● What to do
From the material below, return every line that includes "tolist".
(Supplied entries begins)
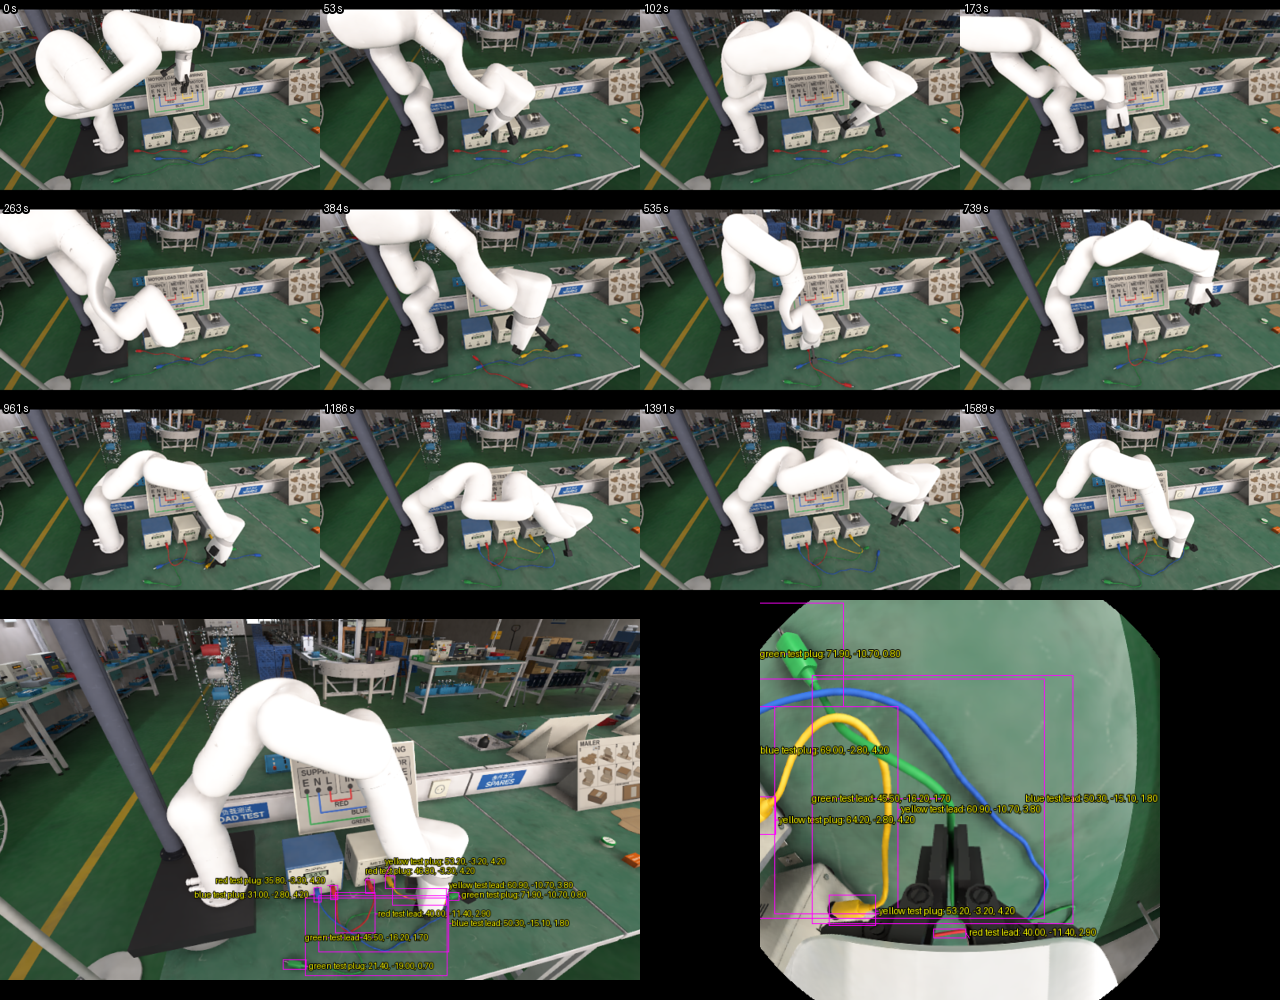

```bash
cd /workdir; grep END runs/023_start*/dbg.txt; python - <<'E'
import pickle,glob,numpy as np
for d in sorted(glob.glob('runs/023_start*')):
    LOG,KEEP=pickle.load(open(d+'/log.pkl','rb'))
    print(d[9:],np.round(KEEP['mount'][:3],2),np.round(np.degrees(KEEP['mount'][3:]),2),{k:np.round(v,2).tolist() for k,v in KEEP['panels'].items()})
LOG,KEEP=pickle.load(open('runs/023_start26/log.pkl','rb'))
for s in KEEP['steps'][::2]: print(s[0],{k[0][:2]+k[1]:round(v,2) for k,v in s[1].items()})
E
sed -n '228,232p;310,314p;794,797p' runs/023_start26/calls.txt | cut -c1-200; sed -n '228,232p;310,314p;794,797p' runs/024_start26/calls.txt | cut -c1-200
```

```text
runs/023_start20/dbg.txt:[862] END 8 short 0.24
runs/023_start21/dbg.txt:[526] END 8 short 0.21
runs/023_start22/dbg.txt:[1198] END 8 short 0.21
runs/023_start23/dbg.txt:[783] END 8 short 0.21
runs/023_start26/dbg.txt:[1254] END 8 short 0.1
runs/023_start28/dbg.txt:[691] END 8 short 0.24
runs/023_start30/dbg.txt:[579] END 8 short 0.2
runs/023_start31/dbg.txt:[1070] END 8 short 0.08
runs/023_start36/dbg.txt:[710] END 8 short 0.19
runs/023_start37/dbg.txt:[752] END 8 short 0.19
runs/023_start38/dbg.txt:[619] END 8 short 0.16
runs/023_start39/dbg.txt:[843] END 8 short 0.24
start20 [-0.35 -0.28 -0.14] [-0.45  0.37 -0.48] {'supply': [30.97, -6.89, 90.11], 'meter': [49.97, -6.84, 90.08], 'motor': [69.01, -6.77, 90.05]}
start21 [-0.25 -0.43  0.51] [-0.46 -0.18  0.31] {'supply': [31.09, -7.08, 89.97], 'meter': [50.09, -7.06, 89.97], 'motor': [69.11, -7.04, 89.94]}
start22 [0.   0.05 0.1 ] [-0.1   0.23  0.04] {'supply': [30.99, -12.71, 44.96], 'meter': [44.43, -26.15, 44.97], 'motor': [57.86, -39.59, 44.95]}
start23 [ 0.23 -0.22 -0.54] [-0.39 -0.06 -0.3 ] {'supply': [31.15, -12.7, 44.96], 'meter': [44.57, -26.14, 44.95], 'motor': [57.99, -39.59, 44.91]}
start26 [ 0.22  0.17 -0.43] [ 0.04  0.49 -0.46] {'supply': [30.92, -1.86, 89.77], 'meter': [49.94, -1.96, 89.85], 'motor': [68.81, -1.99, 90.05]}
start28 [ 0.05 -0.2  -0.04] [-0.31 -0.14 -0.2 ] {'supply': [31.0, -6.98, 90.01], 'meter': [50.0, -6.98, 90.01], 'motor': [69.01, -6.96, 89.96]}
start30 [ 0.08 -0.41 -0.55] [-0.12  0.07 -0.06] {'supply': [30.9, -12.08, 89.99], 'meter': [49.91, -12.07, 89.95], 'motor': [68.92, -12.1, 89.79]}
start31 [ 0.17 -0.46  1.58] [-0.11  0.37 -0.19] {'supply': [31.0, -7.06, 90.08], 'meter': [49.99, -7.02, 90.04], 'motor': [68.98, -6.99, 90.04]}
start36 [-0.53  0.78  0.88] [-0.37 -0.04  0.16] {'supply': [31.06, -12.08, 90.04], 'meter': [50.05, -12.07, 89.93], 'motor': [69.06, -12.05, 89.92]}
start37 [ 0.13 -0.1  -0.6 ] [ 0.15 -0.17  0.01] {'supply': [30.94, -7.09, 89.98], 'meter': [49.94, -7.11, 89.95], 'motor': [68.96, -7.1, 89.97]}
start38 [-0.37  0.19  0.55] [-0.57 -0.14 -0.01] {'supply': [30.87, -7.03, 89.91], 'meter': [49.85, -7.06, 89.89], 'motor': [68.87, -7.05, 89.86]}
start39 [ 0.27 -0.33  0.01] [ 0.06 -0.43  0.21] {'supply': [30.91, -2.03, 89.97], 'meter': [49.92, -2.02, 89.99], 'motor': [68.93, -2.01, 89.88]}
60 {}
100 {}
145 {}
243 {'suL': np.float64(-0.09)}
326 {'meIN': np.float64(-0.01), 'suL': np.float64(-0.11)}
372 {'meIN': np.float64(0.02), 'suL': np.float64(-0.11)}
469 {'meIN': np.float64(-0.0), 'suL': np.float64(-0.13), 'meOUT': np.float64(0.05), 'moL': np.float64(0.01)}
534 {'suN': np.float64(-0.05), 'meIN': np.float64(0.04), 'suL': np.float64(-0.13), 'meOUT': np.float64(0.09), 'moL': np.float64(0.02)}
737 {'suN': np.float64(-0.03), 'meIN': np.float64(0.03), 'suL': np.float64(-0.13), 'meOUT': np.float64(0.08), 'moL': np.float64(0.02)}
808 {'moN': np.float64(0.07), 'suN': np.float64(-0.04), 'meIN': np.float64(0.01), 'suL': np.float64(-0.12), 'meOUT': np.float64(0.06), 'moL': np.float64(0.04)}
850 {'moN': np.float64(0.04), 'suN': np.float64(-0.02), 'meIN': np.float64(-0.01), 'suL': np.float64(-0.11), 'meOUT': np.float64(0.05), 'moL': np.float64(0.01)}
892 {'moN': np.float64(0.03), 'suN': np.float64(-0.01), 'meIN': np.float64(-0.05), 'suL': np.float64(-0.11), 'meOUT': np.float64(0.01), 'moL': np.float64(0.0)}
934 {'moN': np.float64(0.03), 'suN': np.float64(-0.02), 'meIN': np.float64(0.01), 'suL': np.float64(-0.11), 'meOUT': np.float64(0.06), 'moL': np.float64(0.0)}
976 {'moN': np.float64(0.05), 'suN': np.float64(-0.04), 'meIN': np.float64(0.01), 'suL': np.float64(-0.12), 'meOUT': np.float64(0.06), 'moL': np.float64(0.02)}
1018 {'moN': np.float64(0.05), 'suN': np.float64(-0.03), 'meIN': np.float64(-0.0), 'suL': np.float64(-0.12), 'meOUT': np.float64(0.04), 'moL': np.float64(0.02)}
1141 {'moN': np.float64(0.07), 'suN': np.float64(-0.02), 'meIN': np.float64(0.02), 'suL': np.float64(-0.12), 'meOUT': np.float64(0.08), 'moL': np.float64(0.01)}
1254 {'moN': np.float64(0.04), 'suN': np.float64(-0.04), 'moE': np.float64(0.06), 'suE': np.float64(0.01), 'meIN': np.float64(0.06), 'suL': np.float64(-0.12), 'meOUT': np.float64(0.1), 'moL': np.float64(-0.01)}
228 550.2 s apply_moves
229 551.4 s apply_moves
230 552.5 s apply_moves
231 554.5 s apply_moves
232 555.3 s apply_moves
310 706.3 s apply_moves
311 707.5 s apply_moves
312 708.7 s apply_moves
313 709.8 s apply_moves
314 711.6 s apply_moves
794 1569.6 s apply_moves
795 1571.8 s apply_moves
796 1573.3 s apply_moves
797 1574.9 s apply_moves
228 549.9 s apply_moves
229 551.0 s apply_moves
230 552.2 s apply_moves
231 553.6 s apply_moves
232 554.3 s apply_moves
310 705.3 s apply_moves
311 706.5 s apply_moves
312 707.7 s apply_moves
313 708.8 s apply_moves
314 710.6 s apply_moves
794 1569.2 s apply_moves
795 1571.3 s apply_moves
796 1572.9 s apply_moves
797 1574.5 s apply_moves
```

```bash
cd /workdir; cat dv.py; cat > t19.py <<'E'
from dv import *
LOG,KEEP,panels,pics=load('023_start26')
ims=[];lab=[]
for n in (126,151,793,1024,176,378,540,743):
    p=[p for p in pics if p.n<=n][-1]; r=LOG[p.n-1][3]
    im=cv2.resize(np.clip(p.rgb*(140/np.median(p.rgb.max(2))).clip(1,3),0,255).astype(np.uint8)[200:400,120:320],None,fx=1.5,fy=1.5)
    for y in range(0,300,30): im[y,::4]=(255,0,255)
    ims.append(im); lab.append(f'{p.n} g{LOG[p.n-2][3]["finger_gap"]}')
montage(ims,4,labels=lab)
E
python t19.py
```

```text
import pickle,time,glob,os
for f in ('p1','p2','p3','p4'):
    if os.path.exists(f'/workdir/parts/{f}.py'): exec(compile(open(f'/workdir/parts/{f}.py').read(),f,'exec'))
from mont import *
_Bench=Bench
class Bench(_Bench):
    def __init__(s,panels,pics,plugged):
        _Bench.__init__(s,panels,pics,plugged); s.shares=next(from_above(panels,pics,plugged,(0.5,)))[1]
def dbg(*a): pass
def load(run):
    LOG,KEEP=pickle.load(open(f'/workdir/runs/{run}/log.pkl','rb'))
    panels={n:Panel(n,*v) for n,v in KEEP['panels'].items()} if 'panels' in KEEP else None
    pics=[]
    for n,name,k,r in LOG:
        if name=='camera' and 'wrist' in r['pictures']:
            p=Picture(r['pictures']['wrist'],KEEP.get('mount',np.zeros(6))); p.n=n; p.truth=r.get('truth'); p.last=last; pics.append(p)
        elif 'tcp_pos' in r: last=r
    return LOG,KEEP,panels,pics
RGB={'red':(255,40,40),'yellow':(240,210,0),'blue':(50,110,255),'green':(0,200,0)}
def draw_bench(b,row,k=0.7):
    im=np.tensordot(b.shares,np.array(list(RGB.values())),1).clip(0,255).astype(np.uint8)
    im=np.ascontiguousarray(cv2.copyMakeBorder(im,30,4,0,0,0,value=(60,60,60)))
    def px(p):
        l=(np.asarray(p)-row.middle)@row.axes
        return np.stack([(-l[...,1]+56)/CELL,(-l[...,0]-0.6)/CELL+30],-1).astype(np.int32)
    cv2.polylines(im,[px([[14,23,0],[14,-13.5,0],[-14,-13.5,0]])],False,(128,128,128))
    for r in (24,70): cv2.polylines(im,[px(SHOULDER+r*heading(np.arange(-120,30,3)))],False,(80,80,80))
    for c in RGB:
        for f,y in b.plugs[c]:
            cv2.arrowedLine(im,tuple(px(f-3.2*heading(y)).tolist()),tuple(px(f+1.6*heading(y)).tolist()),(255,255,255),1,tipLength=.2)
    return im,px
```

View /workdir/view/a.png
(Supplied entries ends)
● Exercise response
    print(d[9:],np.round(KEEP['mount'][:3],2),np.round(np.degrees(KEEP['mount'][3:]),2),{k:np.round(v,2).tolist() for k,v in KEEP['panels'].items()})
            cv2.arrowedLine(im,tuple(px(f-3.2*heading(y)).tolist()),tuple(px(f+1.6*heading(y)).tolist()),(255,255,255),1,tipLength=.2)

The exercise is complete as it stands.